Friday, July 1, 2011

Crossroads Summer 2011

This article appeared in the Summer 2011 issue of Crossroads, The Episcopal Rural Workers Fellowship magazine.


            I’ve been interested in rural and small town ministry since I was a little boy riding out with my father Dr. Nelson Rightmyer to the 2:30 Sunday afternoon service at St. George’s Indian River Hundred in Sussex County, Delaware, while my mother took a richly deserved nap.  My father served there 1937-47. We lived in Lewes in winter with Sunday services at 8 and 11 and in Rehoboth Reach at 9:30. From Memorial Day to Labor Day we moved to Rehoboth Beach and the schedule was reversed.

            St. George’s parishioners were local farmers, Some of the families had been members since the chapel was built in 1719. The service was usually Evening Prayer. I must have been six when I insisted one spring Sunday on wearing my first pair of long pants. I used to sit next to the organist and while I was standing for the sermon hymn an early wasp crawled up the inside of my pant leg. When I sat down it stung, and the congregation waited while my father took me out, removed the stinger, daubed my leg with mud, and I quit crying.

            The church was built near a stream. One year beavers built a dam and the pond washed over the road. Another time the farmers at St. George’s asked for prayers for rain. They were offered at 8, 9:30, and 11 and by 2:00 the rain was coming down so hard the road was covered over and St. George’s service had to be cancelled.

            My father taught church history and liturgics at the Divinity School in Philadelphia from 1947 to 1952 and then served at St. John’s Western Run Parish near Glyndon, Maryland. This was a rural parish but most landowners were gentlemen farmers who worked in Baltimore financial institutions. Much of the money had been made importing guano from Chili for Midwestern farms. The Greenspring Hunt used to meet on Thanksgiving Day after church and the blessing of the hunt was a tourist attraction.

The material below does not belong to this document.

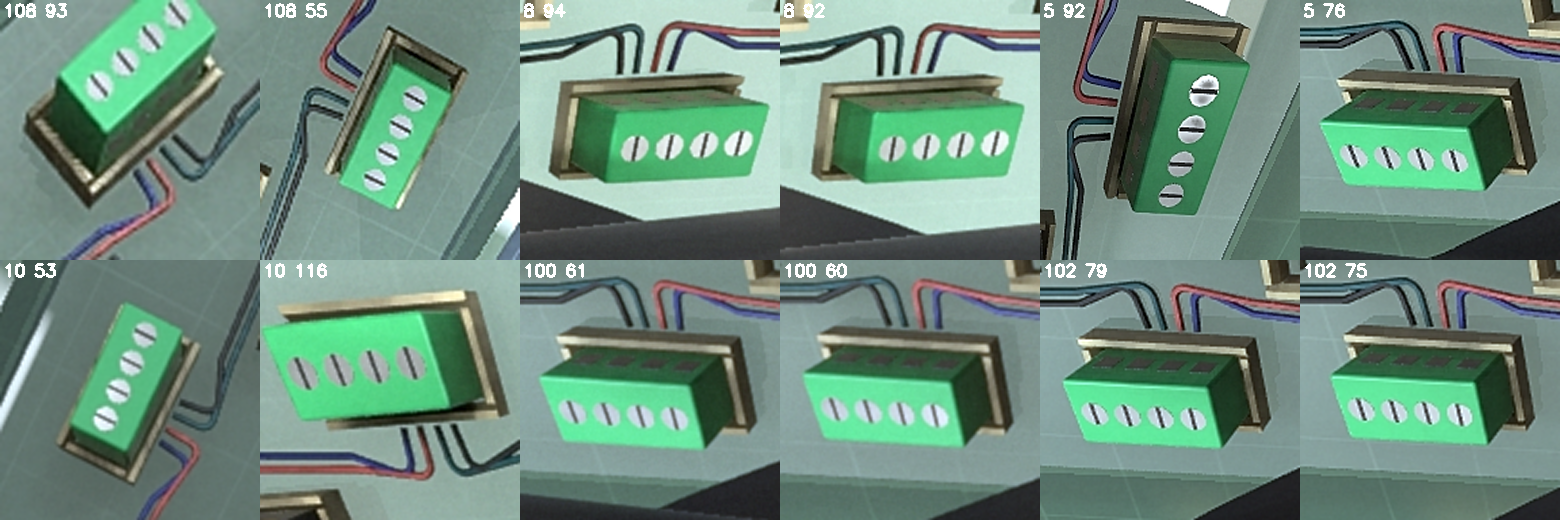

            I went to Johns Hopkins and General Seminary and served first at St. Anne’s Annapolis and then at a new suburban mission at Joppatowne in Harford County. After six years there my wife Lucy, our son, and I moved to Good Shepherd, Asheboro, a county seat town in the center of North Carolina.  Most of the parishioners were mill executives, small businessmen or professionals, very few farmers, though a number of them had been raised on the farm and had gardens. When I arrived I was told to roll up my car windows and lock the doors in summer. If I didn’t, I was told, I would return to find in the front seat a bag of zucchini. We did operate an informal garden exchange. We put a card table in the narthex; gardeners left produce; others left money for the needy. Our daughter was born in Asheboro.

            Six years later I was called to Redeemer, Shelby, North Carolina, another county seat town west of Charlotte with a similar congregation, many gardeners but very few farmers. The congregation encouraged my participation in the community and as President of the ministers association I came to know many rural clergy. One of the country Baptist clergy introduced me to the “prophet’s chamber” – a bedroom and bath in the educational building for visiting revival preachers. This room kept the parishioners from arguing about or fighting over who was to keep the visitor, and also took the pressure off the church pastor.

          After nine years, the last five marked by the deaths of all four parents and other family stress, we moved to Durham where I served on the staff of the General Board of Examining Chaplains, helping write, administer, and evaluate the General Ordination Examination. I also served as priest-in-charge at Good Shepherd, Ridgeway, off I-85 near the Virginia line, home of a distinctive and delicious local cantaloupe. It was a small congregation with no running water in the church but surrounded by large trees which sufficed when it was served by male clergy. Then they were served by a woman priest and built an outhouse. Shortly after I came the county decided to run water and sewer lines down the road in front of the church. To connect while the ditch was open would cost much less than to connect later. We got a grant from the diocesan foundation and with local support built a large picnic shelter with an enclosed bathroom, later named in my honor. The story told locally was that their city preacher got them running water.

            The General Board office moved to Connecticut and we retired to Asheville where our daughter lives with her husband and daughter. Our son is in Knoxville, Tennessee. In retirement I served St. Paul’s Lake James, near Morgsanton, a small congregation of local people and retirees and supply in western North Carolina. I serve at the healing service at St. George’s and once a month at Craggy Prison.  Throughout my ministry I have worked in Christian Ecumenism, helped begin the Moravian Episcopal Dialogue which recently resulted in a full communion agreement, and served on the North Carolina Episcopal United Methodist dialogue which has now become a national dialogue.